There are other engineering challenges, too, but bioelectronic pioneers also need to bring about a culture shift within health care. Doctors are used to thinking about biochemistry and molecules, says Dr. Ian Cook, a professor of psychiatry at UCLA and the chief medical officer at NeuroSigma, the company developing a bioelectronic treatment for ADHD. “This idea of thinking about magnetic fields and electrical signals is a bit out of the box,” he says, and it will take time for physicians to understand and become comfortable with the new treatments. For the average patient, the idea that the brain has both chemical and electrical elements is new. “People were familiar with electrocardiograms being used to monitor the heart for decades before the first pacemaker was implanted,” says Cook.
And then there’s the question of who will pay for these treatments. An electroceutical implant that treats the same chronic condition as a drug should eliminate the ongoing annual costs of the drug. It’s not yet clear, though, what upfront development costs will be for these devices, which will still have to go through the same studies and trials as drugs. Insurance companies, of course, base decisions on a cost-benefit analysis. If bioelectronic treatments offer a novel or more targeted, less expensive treatment than a drug, insurers will probably pay for it.
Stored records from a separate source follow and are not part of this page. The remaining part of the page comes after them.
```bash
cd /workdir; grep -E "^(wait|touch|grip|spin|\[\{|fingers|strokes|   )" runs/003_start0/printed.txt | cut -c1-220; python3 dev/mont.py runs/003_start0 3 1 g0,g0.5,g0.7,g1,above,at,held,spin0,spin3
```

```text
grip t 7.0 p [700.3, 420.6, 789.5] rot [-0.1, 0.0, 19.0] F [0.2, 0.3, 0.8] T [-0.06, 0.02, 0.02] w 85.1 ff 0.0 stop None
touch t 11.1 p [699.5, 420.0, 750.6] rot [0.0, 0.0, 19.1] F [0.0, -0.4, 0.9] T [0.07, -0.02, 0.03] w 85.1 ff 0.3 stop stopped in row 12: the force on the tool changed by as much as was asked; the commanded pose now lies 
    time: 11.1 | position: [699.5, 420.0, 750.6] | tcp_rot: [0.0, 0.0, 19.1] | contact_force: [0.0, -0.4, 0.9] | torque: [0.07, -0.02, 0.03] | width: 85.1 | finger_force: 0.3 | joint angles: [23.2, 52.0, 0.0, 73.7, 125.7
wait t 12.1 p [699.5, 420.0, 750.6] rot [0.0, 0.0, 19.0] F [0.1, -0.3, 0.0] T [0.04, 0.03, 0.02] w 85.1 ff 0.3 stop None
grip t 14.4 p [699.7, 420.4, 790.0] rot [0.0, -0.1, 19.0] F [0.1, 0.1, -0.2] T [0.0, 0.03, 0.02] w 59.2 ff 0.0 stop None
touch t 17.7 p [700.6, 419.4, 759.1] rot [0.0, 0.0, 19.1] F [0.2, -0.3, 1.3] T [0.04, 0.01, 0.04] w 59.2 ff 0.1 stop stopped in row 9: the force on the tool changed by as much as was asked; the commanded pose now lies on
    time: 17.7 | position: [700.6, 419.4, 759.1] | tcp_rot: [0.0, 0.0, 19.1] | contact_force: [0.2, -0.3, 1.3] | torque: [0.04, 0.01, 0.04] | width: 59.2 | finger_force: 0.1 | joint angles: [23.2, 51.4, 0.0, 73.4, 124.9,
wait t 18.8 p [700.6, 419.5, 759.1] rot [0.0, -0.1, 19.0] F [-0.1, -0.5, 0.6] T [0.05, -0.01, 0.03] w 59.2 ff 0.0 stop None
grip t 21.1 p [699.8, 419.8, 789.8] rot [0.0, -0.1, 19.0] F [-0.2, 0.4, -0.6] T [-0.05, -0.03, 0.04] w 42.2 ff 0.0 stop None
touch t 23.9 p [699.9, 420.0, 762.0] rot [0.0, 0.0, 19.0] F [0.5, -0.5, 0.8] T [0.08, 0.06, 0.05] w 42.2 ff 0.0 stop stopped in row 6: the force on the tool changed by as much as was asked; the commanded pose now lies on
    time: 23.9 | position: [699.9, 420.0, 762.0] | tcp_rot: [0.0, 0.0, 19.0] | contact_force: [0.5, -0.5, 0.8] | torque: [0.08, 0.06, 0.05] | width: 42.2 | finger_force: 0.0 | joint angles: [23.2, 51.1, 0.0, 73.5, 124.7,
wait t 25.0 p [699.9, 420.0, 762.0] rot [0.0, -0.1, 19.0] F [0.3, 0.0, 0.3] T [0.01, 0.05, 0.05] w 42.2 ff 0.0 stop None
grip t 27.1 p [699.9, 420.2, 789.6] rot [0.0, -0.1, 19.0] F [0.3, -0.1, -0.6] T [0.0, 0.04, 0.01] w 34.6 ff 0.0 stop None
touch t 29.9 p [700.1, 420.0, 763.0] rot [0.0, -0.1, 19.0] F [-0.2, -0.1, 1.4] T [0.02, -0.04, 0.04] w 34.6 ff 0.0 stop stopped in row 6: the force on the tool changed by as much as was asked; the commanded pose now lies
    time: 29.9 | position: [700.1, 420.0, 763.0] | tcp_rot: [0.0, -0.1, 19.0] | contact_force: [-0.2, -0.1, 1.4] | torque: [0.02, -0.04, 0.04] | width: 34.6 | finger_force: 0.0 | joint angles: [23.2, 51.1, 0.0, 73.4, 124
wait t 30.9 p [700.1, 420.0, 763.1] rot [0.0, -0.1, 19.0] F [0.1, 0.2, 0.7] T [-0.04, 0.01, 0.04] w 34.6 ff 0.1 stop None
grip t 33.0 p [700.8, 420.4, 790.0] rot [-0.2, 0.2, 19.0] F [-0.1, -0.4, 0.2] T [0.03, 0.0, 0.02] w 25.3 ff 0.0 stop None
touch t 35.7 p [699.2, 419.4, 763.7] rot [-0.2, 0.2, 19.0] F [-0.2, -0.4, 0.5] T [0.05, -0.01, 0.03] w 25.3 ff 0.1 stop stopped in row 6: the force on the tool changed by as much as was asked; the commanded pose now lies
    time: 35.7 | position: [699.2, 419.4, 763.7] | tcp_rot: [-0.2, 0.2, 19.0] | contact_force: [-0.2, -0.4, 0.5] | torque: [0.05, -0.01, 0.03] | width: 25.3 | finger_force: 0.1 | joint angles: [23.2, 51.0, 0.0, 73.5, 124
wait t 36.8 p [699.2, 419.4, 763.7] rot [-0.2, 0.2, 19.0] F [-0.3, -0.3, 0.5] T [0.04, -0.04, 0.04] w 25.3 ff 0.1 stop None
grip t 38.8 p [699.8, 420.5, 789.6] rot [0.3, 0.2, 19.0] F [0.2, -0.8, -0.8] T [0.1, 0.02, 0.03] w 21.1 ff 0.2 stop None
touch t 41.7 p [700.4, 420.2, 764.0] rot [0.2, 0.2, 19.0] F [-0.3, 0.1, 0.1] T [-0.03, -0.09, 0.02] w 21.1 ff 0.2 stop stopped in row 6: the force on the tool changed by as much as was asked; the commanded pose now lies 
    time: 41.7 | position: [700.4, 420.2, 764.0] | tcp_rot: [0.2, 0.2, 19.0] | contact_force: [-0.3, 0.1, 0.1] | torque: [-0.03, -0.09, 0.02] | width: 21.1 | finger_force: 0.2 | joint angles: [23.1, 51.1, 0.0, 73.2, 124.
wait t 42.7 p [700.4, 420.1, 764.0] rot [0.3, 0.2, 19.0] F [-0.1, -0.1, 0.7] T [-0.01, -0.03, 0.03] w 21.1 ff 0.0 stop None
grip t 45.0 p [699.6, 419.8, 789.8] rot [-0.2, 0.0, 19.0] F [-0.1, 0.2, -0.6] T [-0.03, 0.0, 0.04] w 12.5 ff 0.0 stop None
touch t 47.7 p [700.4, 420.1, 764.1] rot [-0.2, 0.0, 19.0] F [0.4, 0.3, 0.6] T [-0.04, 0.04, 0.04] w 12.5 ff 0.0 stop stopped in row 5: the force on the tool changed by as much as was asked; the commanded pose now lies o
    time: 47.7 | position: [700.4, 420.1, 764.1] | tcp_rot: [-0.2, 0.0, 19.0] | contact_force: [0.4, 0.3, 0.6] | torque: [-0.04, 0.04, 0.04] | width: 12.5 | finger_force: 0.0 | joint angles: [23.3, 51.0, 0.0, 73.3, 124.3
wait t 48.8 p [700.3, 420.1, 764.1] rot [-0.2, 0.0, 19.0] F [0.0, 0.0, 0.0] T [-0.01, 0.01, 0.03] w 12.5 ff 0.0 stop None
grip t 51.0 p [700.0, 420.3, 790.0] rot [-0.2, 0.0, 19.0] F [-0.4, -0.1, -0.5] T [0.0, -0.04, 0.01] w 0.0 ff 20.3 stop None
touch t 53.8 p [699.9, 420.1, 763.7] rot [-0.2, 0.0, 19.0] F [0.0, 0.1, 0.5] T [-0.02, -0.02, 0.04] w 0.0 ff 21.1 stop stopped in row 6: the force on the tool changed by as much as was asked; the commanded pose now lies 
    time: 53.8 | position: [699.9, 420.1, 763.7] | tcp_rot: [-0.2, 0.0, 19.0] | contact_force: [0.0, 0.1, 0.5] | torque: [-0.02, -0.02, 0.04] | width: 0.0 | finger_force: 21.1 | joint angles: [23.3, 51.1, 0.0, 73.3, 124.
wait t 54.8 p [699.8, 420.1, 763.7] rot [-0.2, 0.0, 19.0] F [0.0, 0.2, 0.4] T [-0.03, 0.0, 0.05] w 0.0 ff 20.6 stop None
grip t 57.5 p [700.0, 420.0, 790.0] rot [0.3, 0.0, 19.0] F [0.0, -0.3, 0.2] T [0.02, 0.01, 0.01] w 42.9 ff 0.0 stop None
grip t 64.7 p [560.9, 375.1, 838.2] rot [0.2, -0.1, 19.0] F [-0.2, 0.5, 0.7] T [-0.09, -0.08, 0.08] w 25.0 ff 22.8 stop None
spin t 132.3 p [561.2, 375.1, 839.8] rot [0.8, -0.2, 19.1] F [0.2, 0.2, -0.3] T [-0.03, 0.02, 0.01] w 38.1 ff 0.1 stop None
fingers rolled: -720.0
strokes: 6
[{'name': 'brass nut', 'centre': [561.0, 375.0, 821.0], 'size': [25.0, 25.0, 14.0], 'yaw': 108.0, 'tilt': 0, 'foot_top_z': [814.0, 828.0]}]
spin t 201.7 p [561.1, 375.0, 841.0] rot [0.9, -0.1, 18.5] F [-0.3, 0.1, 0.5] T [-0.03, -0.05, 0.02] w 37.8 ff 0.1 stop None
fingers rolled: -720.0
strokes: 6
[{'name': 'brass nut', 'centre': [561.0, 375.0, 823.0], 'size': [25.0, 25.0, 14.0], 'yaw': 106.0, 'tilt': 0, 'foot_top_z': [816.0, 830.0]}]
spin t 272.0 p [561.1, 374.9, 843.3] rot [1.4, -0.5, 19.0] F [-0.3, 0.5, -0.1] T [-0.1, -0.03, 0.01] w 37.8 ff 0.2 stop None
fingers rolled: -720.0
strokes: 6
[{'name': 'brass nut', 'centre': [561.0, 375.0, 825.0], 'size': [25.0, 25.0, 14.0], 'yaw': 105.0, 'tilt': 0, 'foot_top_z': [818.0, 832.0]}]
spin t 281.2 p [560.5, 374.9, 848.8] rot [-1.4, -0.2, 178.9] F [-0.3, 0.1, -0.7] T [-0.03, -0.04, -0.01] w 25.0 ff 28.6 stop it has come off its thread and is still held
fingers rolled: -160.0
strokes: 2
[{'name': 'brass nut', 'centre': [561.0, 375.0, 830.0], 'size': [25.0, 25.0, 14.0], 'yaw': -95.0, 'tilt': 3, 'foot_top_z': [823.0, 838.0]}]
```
Most insurers — even Medicare — already cover the deep brain stimulation for Parkinson’s and the NeuroPace implant for epilepsy. Newer treatments will have to prove their effectiveness. It will take years for bioelectronic medicine to reach its full potential.
This story has been updated to correct a reporting error. The diameter of a wire in an experimental stimulator developed by Dan Freeman’s team was misidentified; the correct diameter is 0.02 millimeters.